Подавив досаду и боль, он повторяет попытку, на сей раз позаботившись о том, чтобы блесна находилась на конце удилища.
— Пссст!
Он метнул. Крючок пролетает в нескольких сантиметрах от петли секретера.
— Чуть-чуть не хватило, да? — ликует Берю, разом забывая о своих неурядицах и недоразумениях.
Он сматывает катушку. К несчастью, коварный крючок падает дает с секретера на письменный стол и цепляется за рога маленького бронзового оленя, служащего чернильницей. Отцепить его уже невозможно. Берю тянет, чернильница падает. Прощай, персидский ковер мадам Мак Херрел.
— Будет плач и зубовный скрежет, — произносит Неблагодарный. — Хорошо, что я поставил леску ноль двенадцать, — радуется он, подтягивая к себе оленя.
Он ласково поглаживает животное. В конце концов, не это ли эмблема Жиртреста.
— А теперь повторим, — говорит он. — Можно подумать, что мы забавляемся на ярмарке в Троне, Топьо, Как будто таскаем удочкой из ящика всякие безделушки…
Я разрешаю ему продолжить эксперимент, так как его система имеет шансы на успех. Он предпринимает еще две попытки, и наконец — о чудо из чудес! — крючок попадает в ушко задвижки. Так как нужно тянуть, он тянет, крышка падает. Блесна отцепляется.

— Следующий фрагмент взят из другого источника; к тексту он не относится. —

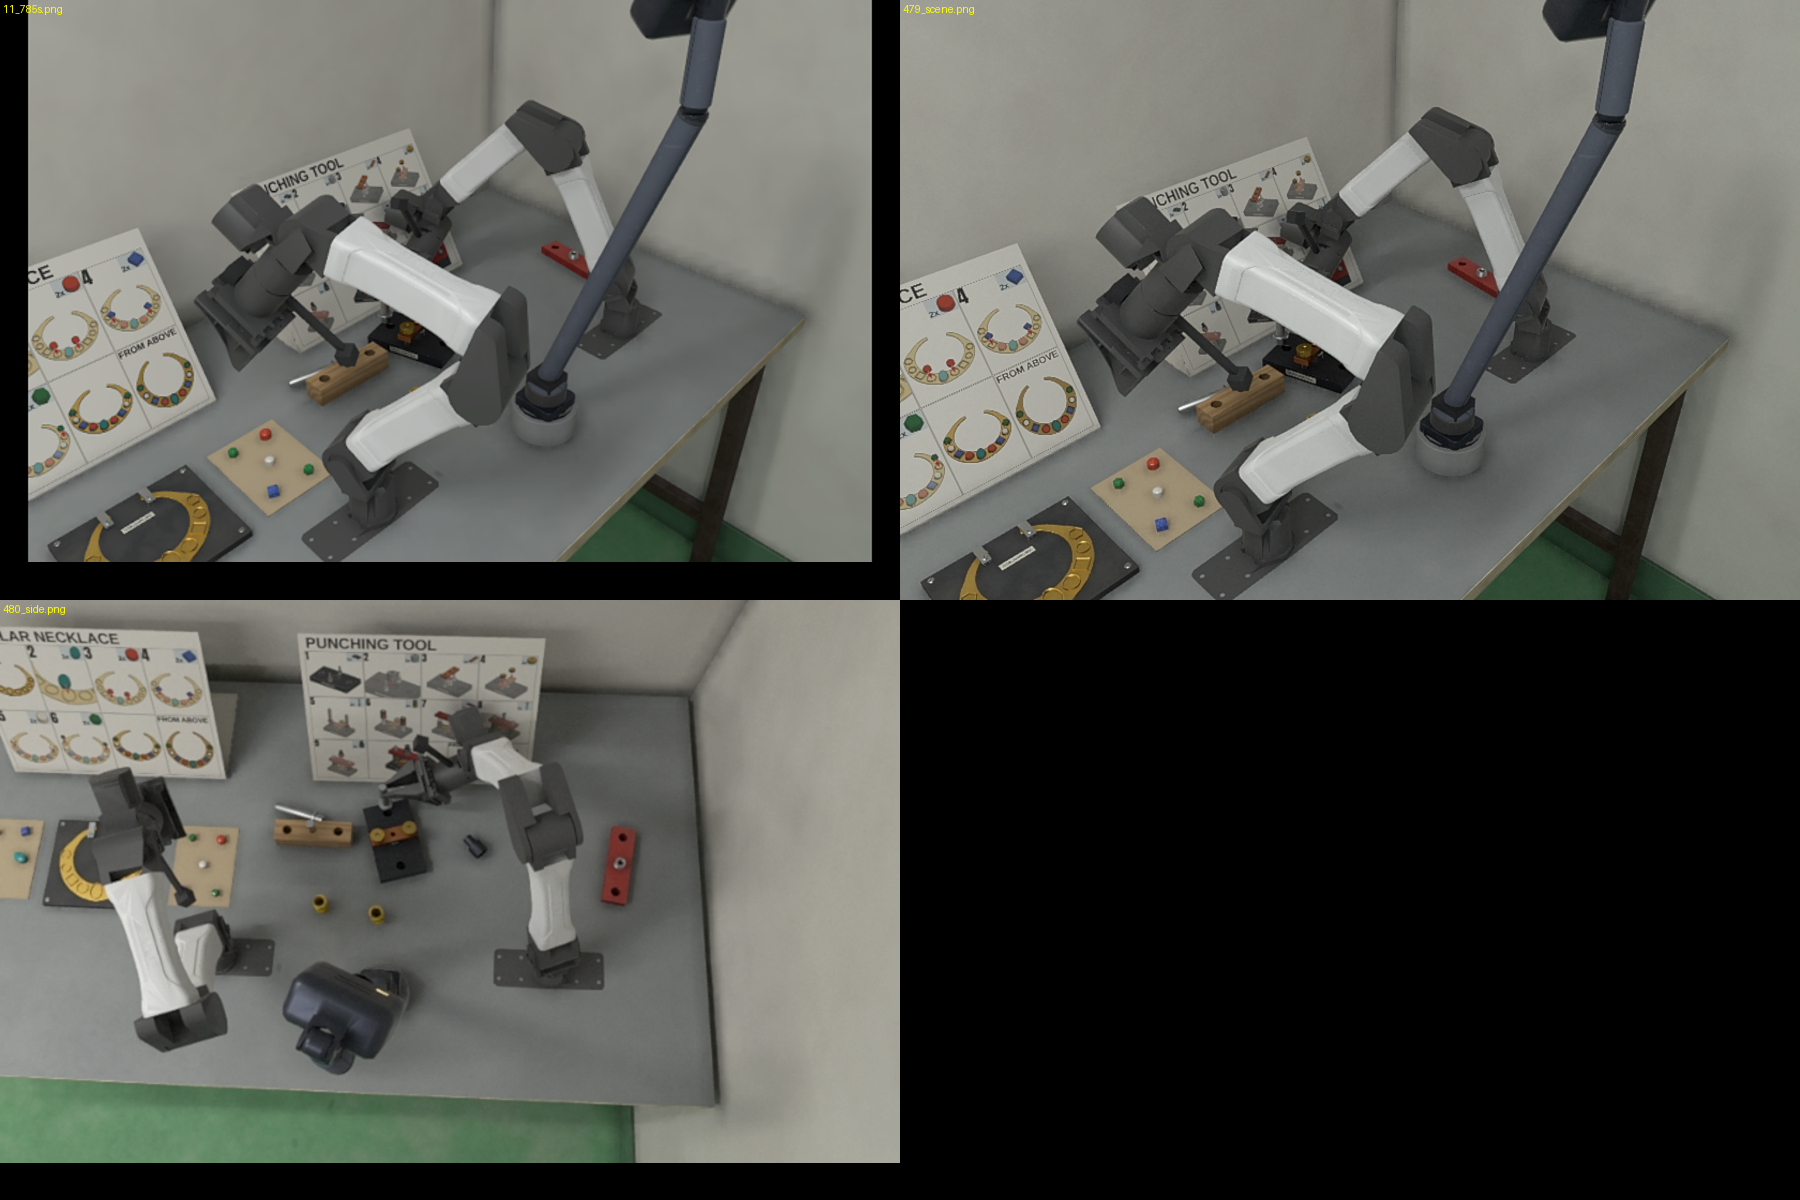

— Разве это не подвиг? — торжествует мой победоносный товарищ, хлопая меня по спине.
Я кнокаю на тикалки. Скоро семь. Мак Херрелы, их друзья и слуги скоро придут в вертикальное положение, если только уже не сделали этого.
К счастью, окно в кабинет находится в углублении, и нас нельзя увидеть из других окон фасада. Нас можно засечь только снаружи.
— Видишь шкатулку? — справляется Дутыш.
Я ее вижу.
— Ее и нужно теперь зацепить, я только сомневаюсь, выдержит ли ее моя ноль двенадцать.
А я не сомневаюсь, я уверен, что леска лопнет. Я прикидываю расстояние до нее от нашего окна. Около четырех метров. Нет, это все-таки раздражает!
Его Высочество король Олухов и я держим военный совет.
— Слышишь, — мечтает мой приятель, — хорошо бы сюда лопату пекаря.
— Есть кое-что получше, — отрубаю я. — Найди метров шесть веревки.
— Где?
— Думай сам!
Окрыленный этим советом метатель-артист исчезает. У меня от страха слегка дрожат колени, братишки! Я говорю себе, что если меня здесь застукают, то будут бить.
Слава Богу, Берю возвращается очень быстро с мотком веревки.
— В гараже, — лаконично объясняет он.
Я делаю ему комплимент коротким кивком головы и превращаю моток в лассо (как это делала матушка Глория), снабжая один конец петлей, самой что ни на есть скользящей.
— Ты как будто собираешься сниматься в цистерне, — восхищается Берю.
— В вестерне, — сквозь зубы поправляю я.
— Что ты собираешься делать?
— Если ты не идешь к Лагардеру, то Лагардер идет к тебе! — объясняю я.
Просовываю лассо и свои умелые руки сквозь прутья решетки. Я не впервые бросаю лассо. Этому трюку меня научил один мой друг, техасец.
Я промахиваюсь в первый раз, но не во второй. Широкая петля обвивает секретер. Я спешу затянуть петлю прежде, чем она соскользнет вниз. Мне везет, и я заарканиваю добычу в самой середине.
— А сейчас? — вопрошает Берю тягучим голосом (с тех пор, как он носит свои клюки в кармане, звуки его речи напоминают переход через болото в ассенизаторских сапогах).
— А сейчас она наша.
Я начинаю тянуть маленькими рывками. Секретер скользит по паркету, я подтаскиваю его на метр, и тут возникает препятствие в виде ковра. Берю замечает это и ухмыляется.
— Приехали китайцы на автобазу…
— Вместо того чтобы скалить десны, Отрыжка жизни, лучше бы зацепил угол ковра своей блесной. Ты сможешь потихоньку приподнять его, и тогда секретер пройдет.
Он соглашается, он действует, он добивается успеха, и мы преодолеваем препятствие.
Я продолжаю работы по волоку, секретер продолжает свой светлый путь по паркету.